The MIDAS platform quickly proved effective in uncovering new disease mechanisms. It was so promising that Rutter and colleagues spun it into a biotech company, Atavistic Bio, now headquartered in Cambridge, Massachusetts. Atavistic already has a cancer drug in clinical trials, with additional programs in the pipeline.

“That’s the exciting part,” Rutter says. “You start by trying to understand how biology works. But when the science is strong enough, you can take that knowledge and translate it into therapies that help patients.”

CERAMIDES: THE FAT MOLECULES THAT MATTER

While Rutter’s team deciphers metabolic “language,” Summers has built his career on a once-overlooked family of fat molecules known as ceramides.

For decades, ceramides were considered relatively unimportant byproducts of fat metabolism. But Summers wasn’t convinced. Early experiments in his lab showed that when ceramide pathways were disrupted in mice, the animals were strikingly protected from conditions like diabetes, fatty liver disease, heart failure, and kidney disease.

“All of a sudden, it was clear these molecules weren’t minor players,” Summers recalls. “They were causal drivers of some of the most common diseases we face.”

Ceramide levels in humans turned out to be strong predictors of cardiac events, leading to the development of a diagnostic blood test now used clinically. Summers and his collaborators went further, launching a biotech company that has developed a first-in-class drug that targets ceramide synthesis—now in clinical trials.

For Summers, the lesson is clear: “Sometimes the molecules that seem least abundant end up being the most important. Ceramides may prove to be one of the biggest keys to understanding—and preventing—metabolic disease.”

The success of both Rutter and Summers underscores another hallmark of the center: a culture that embraces commercialization as part of the academic mission. 

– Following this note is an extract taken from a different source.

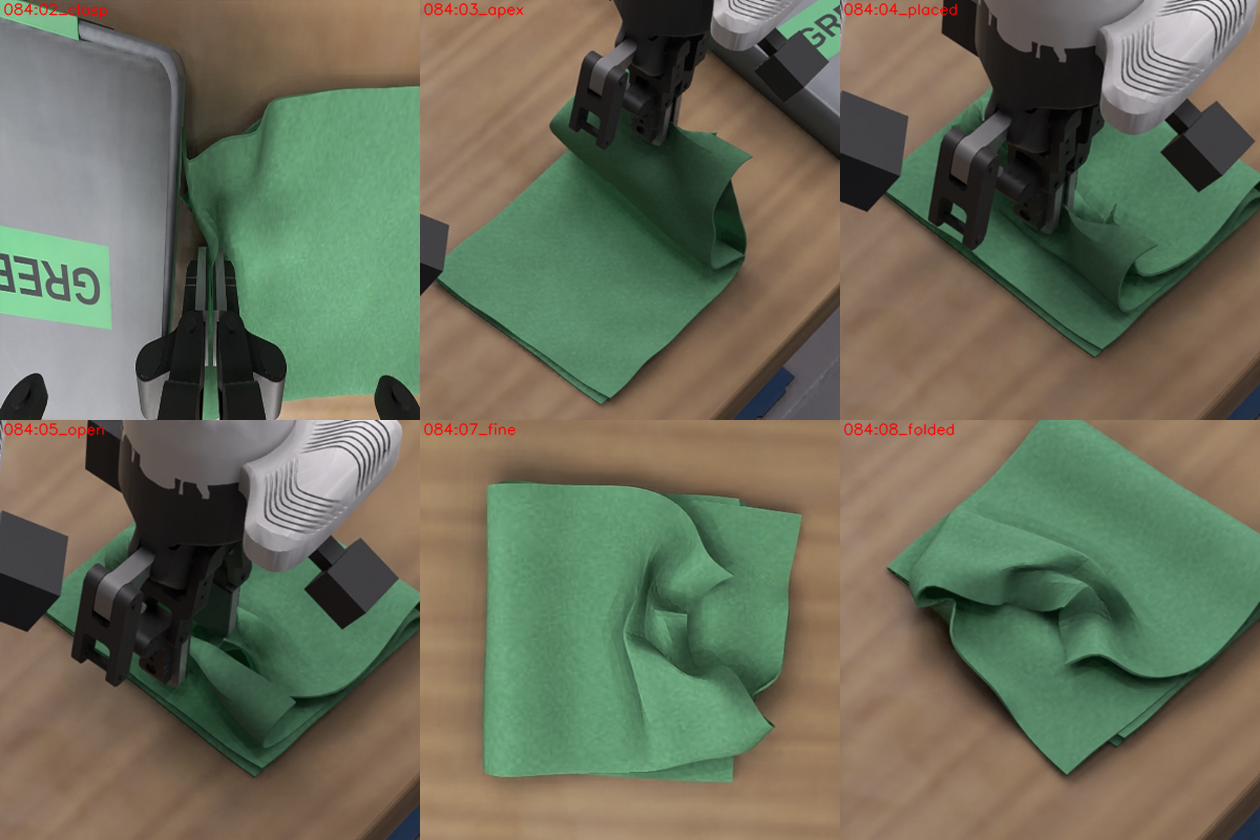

“Years ago, if professors wanted to start companies, they did it quietly,” Summers admits. “Now, at the U, it’s considered part of our job. We’re encouraged to engage with the private sector, not shy away from it.”

That shift has been crucial. The center has spun out six companies to date, with more on the way. By pairing Utah’s basic science strengths with the resources of industry, discoveries move faster from the lab bench to the clinic. “Academic researchers are good at one thing, drug companies at another,” Rutter says. “When you bring them together, you accelerate translation.”

“You start by trying to understand how biology works. But when the science is strong enough, you can take that knowledge and translate it into therapies that help patients.”

Not all of the center’s work takes place in test tubes or clinical trials. Through programs like Driving Out Diabetes, Utah researchers bring prevention strategies directly into schools, homeless shelters, and community clinics. Health coaches are embedded in practices. Children and families learn practical tools for nutrition and exercise. And importantly, all of these interventions are studied rigorously to ensure they work—and can scale.

Training the next generation is also a priority. Under-graduate summer research programs welcome students from historically Black colleges and universities, Pacific Islander communities, Native American tribes, and rural Utah—groups often underrepresented in biomedical research but disproportionately affected by metabolic disease. “It broadens participation in science and improves the research itself,” Summers says.

Both scientists see growth ahead: more top researchers recruited, more companies launched, and perhaps even a dedicated physical Metabolic Health Clinic where dietitians, physicians, exercise specialists, and behavioral health experts work side by side to prevent and treat disease. 

“Our vision is to build metabolic resilience,” Summers says. “That means preventing disease before it starts, but also treating it more effectively when it does. And it all rests on the foundation of discovery—on understanding how things work at the most basic level.”

Rutter agrees. “The metabolism revolution is here,” he says. “And at the U, we have the people, the tools, and the culture to lead it.”